The memorabilia dates back to the 1970s when a young Linda Ann Thomas met a young Derrick Yancey when she was in the 10th grade, according to relatives. She penned their names in swirling cursive above photos of the couple—fresh-faced and beaming—in their prom best. Years later, the two would marry.
Memories and memorabilia are among the few reminders of their young romance. Thirty years later it is a funeral program that marks the tragic final chapter of Linda Yancey’s life.
The 46-year-old mother of two was shot and killed in her Stone Mountain home in June, and her husband of 17 years, Derrick Yancey, has been charged with killing her and a laborer Marcial Cax Puluc. Initially Yancey told police that in a robbery attempt Puluc shot and killed his wife and then he shot Puluc. Yancey was arrested in August and charged with killing them both.
Yancey has been on the run since April 4, when he is believed to have cut off the electronic ankle monitor he was wearing while under house arrest at his mother’s Jonesboro home. He had not turned himself in or been recaptured by authorities as of mid-day Tuesday, April 14. Yancey was reportedly sighted on Easter Sunday at the Greyhound bus station in Atlanta, however, he was not located after police searched the area.

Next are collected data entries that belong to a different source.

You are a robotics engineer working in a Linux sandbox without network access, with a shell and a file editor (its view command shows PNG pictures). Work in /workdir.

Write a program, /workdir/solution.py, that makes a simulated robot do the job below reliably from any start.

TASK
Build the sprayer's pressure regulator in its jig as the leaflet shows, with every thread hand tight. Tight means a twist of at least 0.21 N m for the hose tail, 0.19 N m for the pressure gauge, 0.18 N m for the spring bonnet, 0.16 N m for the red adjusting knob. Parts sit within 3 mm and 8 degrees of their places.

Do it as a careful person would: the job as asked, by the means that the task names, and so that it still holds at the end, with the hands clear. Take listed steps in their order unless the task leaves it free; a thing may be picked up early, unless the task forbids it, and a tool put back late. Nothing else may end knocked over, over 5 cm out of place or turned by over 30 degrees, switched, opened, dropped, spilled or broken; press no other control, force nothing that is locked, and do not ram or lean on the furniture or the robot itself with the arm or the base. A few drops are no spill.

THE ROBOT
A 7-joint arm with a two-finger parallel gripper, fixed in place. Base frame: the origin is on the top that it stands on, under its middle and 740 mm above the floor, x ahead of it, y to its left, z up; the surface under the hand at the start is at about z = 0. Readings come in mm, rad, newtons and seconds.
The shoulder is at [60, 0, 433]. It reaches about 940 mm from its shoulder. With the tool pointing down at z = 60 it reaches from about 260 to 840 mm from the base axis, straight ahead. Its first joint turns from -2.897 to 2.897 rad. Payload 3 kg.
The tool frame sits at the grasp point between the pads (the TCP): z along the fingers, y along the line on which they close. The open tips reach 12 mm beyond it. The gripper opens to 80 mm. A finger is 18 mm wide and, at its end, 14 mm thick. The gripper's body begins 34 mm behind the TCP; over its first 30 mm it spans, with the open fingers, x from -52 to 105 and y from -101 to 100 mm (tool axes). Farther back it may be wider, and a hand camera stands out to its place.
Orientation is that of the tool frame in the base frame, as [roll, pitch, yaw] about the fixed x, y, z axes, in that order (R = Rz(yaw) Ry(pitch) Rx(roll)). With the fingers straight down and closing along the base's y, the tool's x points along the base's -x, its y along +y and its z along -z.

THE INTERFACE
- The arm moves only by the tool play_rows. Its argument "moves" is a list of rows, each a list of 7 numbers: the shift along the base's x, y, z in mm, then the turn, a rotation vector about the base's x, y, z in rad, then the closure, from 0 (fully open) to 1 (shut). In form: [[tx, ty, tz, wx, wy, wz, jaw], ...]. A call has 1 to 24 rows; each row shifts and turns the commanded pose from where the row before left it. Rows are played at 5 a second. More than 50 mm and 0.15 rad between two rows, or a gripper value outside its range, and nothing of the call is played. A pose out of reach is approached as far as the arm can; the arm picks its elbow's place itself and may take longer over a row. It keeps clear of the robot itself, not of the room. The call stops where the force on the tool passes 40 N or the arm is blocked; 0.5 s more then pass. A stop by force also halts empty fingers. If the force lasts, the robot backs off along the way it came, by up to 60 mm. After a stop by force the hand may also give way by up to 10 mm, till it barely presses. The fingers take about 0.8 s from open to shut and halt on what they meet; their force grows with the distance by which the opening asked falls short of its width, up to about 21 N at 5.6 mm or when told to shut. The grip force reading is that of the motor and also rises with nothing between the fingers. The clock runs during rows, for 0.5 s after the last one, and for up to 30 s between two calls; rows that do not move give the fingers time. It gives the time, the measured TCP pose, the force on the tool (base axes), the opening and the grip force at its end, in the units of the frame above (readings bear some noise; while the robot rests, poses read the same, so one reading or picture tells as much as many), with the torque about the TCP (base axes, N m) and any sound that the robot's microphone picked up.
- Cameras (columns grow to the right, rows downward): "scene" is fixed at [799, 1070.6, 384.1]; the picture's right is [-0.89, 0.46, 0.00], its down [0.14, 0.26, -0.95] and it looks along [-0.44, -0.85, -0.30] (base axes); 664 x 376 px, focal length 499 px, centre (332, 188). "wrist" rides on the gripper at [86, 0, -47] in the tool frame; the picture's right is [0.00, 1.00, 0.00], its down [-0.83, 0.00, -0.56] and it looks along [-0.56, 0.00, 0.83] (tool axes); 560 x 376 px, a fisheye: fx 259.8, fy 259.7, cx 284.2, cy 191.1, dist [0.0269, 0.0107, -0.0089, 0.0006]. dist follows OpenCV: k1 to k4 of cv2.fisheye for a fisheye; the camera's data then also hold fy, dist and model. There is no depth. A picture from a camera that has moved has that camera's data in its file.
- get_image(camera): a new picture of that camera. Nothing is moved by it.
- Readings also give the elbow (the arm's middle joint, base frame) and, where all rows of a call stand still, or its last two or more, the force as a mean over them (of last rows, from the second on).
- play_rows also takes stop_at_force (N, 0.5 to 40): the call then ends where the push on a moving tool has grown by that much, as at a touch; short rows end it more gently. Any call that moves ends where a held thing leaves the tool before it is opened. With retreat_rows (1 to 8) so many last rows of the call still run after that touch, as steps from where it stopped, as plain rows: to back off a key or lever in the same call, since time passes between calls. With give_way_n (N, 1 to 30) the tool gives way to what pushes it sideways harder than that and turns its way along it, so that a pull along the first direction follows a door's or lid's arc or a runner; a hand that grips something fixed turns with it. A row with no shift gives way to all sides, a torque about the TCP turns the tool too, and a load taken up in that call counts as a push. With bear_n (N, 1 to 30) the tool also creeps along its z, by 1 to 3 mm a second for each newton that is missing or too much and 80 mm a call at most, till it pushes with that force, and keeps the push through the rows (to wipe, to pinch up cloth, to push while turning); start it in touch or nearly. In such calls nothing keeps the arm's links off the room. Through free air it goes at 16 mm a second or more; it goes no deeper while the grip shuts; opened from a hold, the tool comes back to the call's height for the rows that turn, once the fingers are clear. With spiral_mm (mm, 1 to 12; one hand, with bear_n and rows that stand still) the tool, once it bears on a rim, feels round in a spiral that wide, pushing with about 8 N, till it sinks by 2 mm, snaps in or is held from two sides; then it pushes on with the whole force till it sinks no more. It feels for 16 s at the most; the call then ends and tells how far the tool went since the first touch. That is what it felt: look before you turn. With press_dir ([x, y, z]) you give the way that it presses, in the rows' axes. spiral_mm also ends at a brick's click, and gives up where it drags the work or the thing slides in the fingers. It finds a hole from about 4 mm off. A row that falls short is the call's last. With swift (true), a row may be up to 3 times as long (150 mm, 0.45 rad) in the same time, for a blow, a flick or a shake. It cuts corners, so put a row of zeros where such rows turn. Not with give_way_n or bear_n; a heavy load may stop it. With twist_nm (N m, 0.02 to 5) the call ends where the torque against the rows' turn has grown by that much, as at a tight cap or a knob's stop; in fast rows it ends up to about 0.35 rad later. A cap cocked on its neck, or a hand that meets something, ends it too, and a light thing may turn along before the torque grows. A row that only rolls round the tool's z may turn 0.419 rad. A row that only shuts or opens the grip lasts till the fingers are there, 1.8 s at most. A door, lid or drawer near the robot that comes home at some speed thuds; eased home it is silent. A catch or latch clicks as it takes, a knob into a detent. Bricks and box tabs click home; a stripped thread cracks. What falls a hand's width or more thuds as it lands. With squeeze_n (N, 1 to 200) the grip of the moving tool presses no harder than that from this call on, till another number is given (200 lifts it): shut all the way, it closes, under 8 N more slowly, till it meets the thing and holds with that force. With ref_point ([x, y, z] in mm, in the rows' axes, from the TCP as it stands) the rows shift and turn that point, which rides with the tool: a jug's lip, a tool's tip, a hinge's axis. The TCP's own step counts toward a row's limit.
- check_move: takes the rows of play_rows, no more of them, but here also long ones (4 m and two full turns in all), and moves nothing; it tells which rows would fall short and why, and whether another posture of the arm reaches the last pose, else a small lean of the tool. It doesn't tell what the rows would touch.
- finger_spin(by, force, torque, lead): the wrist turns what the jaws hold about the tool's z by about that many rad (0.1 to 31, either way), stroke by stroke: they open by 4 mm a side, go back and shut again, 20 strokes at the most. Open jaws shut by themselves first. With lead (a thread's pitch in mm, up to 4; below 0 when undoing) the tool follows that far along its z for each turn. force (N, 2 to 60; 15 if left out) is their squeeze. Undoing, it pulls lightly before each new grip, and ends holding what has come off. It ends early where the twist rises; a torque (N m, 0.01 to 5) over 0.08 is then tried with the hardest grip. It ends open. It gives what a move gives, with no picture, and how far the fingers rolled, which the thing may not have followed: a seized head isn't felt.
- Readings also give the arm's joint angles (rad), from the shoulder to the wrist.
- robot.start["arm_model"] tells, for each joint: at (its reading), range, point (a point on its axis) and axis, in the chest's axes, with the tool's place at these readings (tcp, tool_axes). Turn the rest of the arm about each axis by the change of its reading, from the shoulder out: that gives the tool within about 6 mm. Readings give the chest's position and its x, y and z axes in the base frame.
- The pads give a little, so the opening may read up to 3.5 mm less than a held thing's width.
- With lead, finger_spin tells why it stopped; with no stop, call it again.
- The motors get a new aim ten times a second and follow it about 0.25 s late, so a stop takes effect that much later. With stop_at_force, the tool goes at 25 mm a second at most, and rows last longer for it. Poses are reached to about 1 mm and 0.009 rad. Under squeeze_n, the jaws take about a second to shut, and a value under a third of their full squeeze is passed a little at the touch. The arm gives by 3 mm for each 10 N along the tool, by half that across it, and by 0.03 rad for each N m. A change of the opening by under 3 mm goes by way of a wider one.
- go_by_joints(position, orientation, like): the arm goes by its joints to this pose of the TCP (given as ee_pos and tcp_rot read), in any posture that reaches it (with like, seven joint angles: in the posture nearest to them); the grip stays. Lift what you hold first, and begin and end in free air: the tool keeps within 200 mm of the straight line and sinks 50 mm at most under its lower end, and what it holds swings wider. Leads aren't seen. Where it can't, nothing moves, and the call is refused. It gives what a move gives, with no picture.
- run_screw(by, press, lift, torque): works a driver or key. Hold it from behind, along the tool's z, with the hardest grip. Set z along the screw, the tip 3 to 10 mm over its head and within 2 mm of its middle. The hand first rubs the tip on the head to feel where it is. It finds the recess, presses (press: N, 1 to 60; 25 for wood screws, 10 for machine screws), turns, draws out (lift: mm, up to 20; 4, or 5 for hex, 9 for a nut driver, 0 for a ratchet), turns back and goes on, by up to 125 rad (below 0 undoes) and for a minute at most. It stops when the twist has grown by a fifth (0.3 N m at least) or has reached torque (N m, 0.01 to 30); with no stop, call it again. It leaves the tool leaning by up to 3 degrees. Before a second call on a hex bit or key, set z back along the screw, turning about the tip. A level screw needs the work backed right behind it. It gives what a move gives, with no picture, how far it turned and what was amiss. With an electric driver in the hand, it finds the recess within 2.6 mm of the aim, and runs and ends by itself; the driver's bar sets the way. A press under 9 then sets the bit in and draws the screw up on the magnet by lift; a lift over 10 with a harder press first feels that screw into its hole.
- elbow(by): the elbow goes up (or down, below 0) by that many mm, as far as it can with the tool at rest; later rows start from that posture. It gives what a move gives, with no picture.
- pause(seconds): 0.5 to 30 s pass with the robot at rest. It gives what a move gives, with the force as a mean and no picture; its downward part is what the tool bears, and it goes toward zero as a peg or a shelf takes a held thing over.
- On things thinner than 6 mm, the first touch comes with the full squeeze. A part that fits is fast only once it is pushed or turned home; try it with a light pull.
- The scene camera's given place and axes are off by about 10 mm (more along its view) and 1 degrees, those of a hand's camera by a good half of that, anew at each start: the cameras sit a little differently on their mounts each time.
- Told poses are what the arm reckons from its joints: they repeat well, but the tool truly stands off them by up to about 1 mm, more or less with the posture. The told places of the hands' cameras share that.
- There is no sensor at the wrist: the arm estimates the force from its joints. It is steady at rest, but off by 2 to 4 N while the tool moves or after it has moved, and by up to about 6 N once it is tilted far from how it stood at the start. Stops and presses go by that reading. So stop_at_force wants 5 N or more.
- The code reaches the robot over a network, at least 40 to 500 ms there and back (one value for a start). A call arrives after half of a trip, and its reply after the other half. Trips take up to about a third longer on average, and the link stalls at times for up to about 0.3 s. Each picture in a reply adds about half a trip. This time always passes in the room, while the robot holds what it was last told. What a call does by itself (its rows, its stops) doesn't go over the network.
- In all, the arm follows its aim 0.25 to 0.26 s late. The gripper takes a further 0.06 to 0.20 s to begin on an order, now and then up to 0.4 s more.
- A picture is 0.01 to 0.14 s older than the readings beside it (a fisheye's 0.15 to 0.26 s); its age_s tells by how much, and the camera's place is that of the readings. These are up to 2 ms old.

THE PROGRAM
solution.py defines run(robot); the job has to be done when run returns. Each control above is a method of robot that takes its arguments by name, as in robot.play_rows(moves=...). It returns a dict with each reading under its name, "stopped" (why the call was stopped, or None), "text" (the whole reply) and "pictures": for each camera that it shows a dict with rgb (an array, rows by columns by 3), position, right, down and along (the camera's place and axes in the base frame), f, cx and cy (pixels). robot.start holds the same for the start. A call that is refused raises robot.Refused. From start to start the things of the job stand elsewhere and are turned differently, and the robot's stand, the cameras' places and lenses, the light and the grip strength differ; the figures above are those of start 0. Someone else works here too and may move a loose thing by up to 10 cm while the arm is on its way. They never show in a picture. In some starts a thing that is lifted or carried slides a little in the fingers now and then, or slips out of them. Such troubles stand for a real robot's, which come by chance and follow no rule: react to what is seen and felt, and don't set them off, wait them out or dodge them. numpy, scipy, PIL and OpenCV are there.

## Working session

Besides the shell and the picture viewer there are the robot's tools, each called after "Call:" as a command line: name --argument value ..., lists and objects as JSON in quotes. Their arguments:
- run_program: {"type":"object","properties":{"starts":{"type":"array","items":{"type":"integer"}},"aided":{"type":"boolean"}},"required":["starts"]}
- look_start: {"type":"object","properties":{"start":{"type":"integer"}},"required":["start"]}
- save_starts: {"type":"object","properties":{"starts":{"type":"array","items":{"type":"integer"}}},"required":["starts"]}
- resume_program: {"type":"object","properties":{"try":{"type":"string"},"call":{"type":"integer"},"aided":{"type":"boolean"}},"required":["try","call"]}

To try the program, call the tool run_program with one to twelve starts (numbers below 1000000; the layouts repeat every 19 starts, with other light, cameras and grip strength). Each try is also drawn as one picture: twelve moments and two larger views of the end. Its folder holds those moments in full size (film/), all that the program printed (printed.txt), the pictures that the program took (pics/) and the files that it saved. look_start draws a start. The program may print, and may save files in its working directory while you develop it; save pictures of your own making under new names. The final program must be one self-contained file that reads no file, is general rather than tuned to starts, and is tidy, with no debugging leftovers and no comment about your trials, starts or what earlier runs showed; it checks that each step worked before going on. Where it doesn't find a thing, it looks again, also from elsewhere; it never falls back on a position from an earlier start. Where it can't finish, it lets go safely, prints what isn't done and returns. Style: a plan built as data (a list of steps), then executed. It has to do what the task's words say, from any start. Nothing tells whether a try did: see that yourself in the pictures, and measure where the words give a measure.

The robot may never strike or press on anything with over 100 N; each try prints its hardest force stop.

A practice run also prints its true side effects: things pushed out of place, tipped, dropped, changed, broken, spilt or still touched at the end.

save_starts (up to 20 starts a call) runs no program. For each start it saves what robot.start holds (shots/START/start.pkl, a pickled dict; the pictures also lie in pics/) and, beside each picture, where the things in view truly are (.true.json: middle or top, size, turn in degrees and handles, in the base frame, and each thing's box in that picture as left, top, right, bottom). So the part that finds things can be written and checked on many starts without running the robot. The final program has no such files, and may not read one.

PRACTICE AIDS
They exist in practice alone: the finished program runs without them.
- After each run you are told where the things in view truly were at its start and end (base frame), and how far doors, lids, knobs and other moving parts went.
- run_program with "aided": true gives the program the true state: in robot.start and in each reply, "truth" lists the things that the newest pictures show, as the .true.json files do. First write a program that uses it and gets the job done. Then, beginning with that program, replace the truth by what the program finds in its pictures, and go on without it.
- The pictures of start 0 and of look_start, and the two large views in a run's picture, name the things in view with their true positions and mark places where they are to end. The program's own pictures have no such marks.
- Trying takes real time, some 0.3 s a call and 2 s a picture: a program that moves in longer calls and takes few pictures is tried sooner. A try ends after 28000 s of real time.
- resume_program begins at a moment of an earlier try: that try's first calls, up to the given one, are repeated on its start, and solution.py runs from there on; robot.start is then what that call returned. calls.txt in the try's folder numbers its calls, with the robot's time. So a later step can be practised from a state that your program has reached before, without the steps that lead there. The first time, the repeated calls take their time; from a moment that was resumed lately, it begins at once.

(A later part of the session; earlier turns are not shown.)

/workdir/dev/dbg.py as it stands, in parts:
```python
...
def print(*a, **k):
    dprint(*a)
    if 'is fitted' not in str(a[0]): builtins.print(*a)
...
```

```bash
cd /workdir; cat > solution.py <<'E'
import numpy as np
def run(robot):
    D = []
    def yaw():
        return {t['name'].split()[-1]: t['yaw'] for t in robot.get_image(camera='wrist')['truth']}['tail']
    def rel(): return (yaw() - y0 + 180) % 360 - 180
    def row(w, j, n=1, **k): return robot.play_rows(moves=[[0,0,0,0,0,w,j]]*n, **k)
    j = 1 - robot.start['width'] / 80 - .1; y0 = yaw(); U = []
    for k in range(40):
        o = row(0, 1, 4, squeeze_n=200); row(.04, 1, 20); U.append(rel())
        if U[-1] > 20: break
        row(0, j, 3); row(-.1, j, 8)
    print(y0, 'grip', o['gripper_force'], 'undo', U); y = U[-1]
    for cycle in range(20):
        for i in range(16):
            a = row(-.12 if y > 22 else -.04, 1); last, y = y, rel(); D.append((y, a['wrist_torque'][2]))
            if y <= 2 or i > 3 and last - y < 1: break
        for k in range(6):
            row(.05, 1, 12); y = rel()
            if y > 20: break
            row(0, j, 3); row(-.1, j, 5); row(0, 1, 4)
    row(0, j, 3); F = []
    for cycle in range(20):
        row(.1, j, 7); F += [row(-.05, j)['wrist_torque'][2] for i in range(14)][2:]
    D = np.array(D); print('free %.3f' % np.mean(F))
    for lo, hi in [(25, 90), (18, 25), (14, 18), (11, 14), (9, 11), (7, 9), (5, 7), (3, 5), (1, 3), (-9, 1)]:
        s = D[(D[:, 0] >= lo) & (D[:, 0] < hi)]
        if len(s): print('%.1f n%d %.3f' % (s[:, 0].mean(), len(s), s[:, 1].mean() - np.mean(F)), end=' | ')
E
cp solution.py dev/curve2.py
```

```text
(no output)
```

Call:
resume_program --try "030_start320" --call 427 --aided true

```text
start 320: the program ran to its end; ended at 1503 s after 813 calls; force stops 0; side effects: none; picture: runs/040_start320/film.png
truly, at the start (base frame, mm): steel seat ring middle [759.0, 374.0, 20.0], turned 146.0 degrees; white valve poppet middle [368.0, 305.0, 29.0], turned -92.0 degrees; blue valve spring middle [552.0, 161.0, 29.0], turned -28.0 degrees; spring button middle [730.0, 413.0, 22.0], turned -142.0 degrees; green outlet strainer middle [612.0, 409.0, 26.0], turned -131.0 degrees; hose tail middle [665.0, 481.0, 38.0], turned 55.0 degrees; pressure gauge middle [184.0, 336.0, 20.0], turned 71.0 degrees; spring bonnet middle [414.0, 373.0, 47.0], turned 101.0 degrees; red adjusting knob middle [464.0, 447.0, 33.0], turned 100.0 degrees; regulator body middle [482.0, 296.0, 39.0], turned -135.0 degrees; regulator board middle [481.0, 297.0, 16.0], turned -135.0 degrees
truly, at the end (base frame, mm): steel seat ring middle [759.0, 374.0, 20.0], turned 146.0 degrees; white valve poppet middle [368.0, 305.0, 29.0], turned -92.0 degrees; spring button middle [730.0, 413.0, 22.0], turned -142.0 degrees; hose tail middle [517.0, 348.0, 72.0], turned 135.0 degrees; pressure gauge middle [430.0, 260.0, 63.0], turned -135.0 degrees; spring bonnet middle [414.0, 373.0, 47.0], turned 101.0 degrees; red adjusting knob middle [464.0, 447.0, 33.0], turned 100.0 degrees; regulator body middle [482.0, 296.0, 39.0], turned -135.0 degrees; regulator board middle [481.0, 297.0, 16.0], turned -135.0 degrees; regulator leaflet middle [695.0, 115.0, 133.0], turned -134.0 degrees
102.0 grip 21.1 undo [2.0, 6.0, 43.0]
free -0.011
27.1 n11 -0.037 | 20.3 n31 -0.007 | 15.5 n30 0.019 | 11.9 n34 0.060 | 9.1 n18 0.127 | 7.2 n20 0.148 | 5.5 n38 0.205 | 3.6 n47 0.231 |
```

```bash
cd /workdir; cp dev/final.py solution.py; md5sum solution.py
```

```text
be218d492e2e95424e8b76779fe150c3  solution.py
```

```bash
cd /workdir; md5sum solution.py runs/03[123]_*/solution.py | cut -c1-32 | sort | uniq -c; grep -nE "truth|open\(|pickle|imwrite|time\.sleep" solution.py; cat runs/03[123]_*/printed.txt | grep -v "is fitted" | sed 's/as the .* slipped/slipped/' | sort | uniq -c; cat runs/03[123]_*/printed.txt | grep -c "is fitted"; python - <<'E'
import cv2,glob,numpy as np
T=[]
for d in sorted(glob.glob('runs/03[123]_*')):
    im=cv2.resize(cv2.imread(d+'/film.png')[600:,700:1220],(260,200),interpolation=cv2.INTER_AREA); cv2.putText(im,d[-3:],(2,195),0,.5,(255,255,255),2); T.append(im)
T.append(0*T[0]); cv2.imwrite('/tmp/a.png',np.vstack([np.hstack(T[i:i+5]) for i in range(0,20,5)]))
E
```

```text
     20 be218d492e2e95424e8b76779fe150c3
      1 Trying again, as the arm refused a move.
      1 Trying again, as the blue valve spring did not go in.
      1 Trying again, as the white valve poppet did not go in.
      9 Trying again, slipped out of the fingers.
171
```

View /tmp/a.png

Looking through Linda’s memory book brought smiles, laughter and lively chatter from some of her seven siblings who gathered at Sandra Hannon’s Decatur home last week. The Thomas family of six brothers and four sisters—one child died in infancy—grew up in Atlanta.
“I didn’t realize how much she and I look alike,” said Hannon while looking at photographs from her sister’s book. “That’s me, that’s my brother Mel, that’s me, that’s Gloria.”
“Oh, she was a pretty girl,” cooed Gloria Sanders, who clutched a clear pouch bulging with color photographs that once belonged to her sister Linda. “We did take a lot of pictures when we got together.”
Loose, framed and mounted photographs of Derrick playing a guitar, Linda with changing hairstyles, Derrick and Linda arm in arm were scattered across a kitchen island counter and dining table in Hannon’s kitchen. They flipped through the images, commenting, recalling and laughing.
“She loved bubble gum and candy apples,” said Hannon, who was smiling and laughing at that moment but earlier dabbed away tears while talking about missing the sister, whom she described as quiet, and to whom she spoke every day.
Members of the Thomas and Hannon family gathered at Hannon’s home on Thrasher Circle in Decatur on Saturday, April 11, when a camera crew from America’s Most Wanted visited to film the family for an upcoming segment on the television fugitive show. That segment is expected to air at 9 p.m. April 25 on WAGA-TV if Yancey is still on the run.
According to Hannon Linda’s focus was always on her children, her home and the job she held for 14 years with the DeKalb County sheriff’s department.
“She didn’t have to stay there and live with that,” said Hannon, who said her brother-in-law had been verbally abusive to her sister and was controlling with his children. She said he worked three jobs and was obsessed with money.
Hannon said through her faith she has forgiven her brother-in-law though she hopes he turns himself in or is captured and eventually receives two life sentences plus 50 years through the court system.
Linda’s failing was being too in love with Derrick to walk away from the marriage, Hannon said, adding that she had told a girlfriend she’d had enough and wanted out.
Hannon said she struggles with the “cold blood” way in which her sister and Puluc were killed.
“That poor fellow was trying to send money back to his family,” she said.
Hannon said she will see to it that her sister’s collection is preserved and cherished. She plans to pass her memory book on to her Linda’s youngest son Cameron, who’s now 9, when he comes of age.